In support, Petitioner argues that the Grant rule is an "unfair" application where he was unable to file a PCRA petition in state court because of the custody requirement. Respondents oppose, contending that Petitioner is not similarly situated to other prisoners seeking habeas relief because he never submitted a single PCRA petition. Unlike here, in Nicoloudakis v. Abraham, the Third Circuit found that, after the petitioner had filed a PCRA petition, the "expiration of the sentence, a factor outside the petitioner's control, excused the petitioner's failure to exhaust by eliminating the state corrective process." 296 Fed. Appx. 280, 283 (3d Cir. 2008) (non-precedential).*fn13

Accordingly, as Petitioner has no available corrective process at the state level, all of his claims (regardless of actual 'exhaustion') are deemed exhausted by operation of law.

2. Procedural Default

Next, this Court must determine whether Claims I, II, and V are procedurally defaulted.*fn14 Petitioner presented Claims I, II, and V for ineffective assistance of counsel to the Pennsylvania Superior Court. (See Resp't's Resp. Ex. A., Commonwealth v. Wallace, No. 866 EDA 2003, Pa. Super., Oct. 4, 2005.). The Pennsylvania Superior Court dismissed the claims under Grant. Petitioner then failed to file a single PCRA petition, seeking post-conviction relief. Petitioner's failure to seek post-conviction relief in the form of a PCRA petition is in direct violation of Grant, which requires a petitioner to postpone asserting ineffectiveness of counsel claims on direct appeal, instead requiring the relief be furthered during collateral review.

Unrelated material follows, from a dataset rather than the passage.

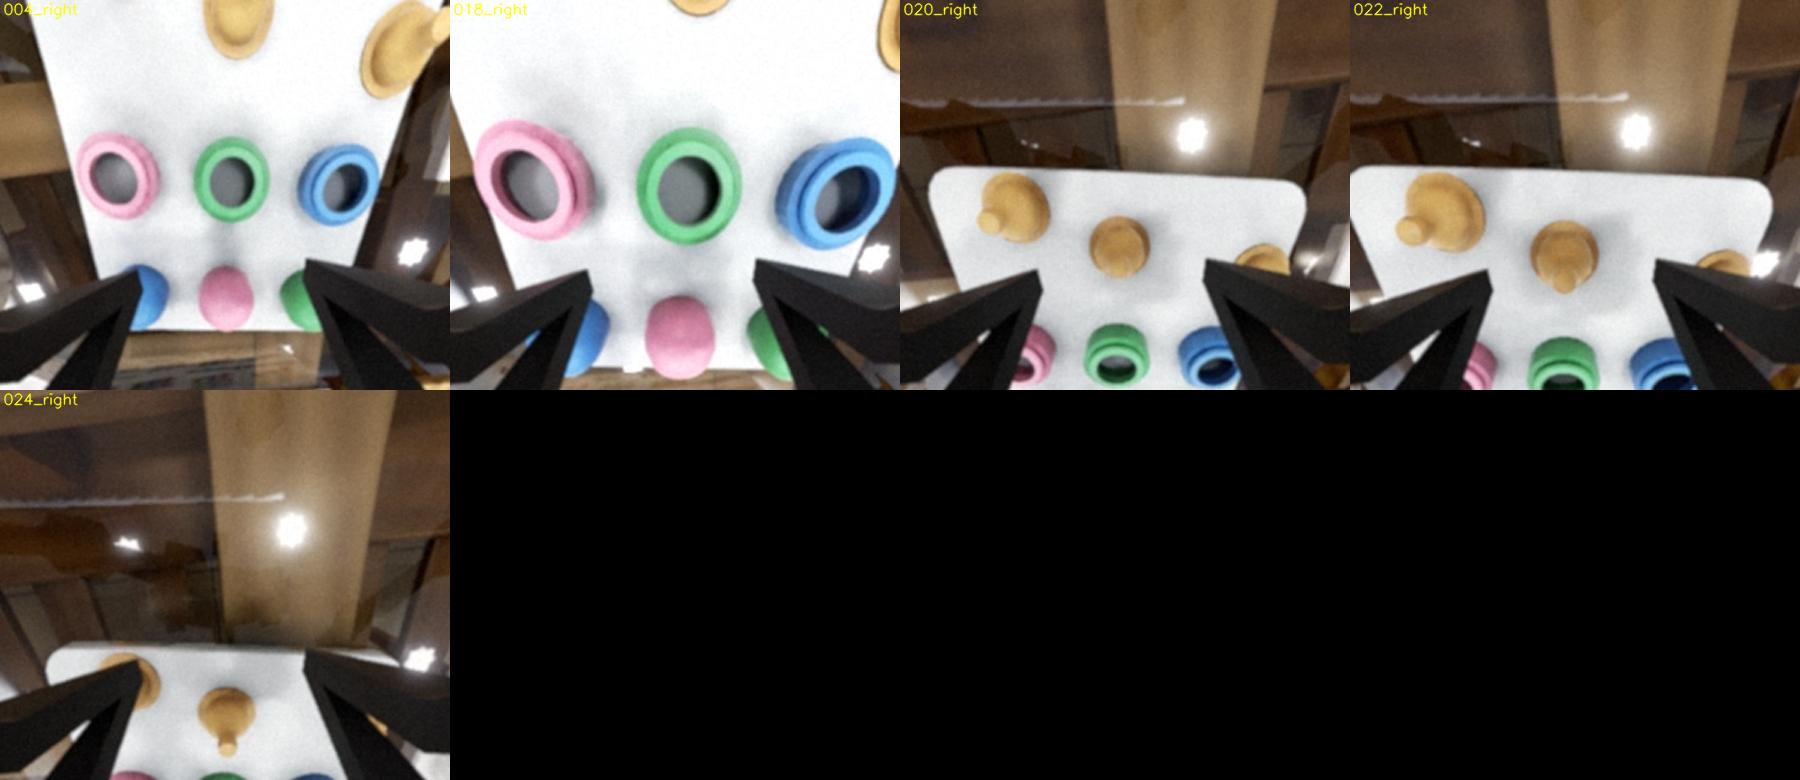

Here, Petitioner had an opportunity to raise claims of ineffective assistance of counsel under the PCRA. Though Petitioner argues that Grant should not be applied to the instant claims, as his custody requirement prevented him from filing a PCRA petition in state court. However, Petitioner never filed a PCRA petition for collateral review in state court. Failure to file a PCRA petition was a direct violation of Pennsylvania procedural law. See Grant, 813 A.2d at 726 (all allegations of ineffective assistance of counsel to be raised during collateral review where an opportunity to hold an evidentiary hearing and fully develop the record exists).

Given that Petitioner failed to present his ineffective assistance of counsel claims I, II, and V to any state court for review and where Grant requires a petitioner raise such claims on collateral review, Petitioner's claims of ineffective assistance of counsel are procedurally defaulted and cannot be reviewed by this Court. Further, as Respondents properly argue, every state and federal prisoner alike are not permitted to file a petition for collateral relief after release from custody. See Lee v. Stickman, 357 F.3d 338, 342 (3d Cir. 2004) (only difference between the federal and state procedures is a petitioner must be in custody for entirety of collateral proceedings under state rules, whereas federal court requires only that a petitioner be in custody at the start of the post-conviction relief review).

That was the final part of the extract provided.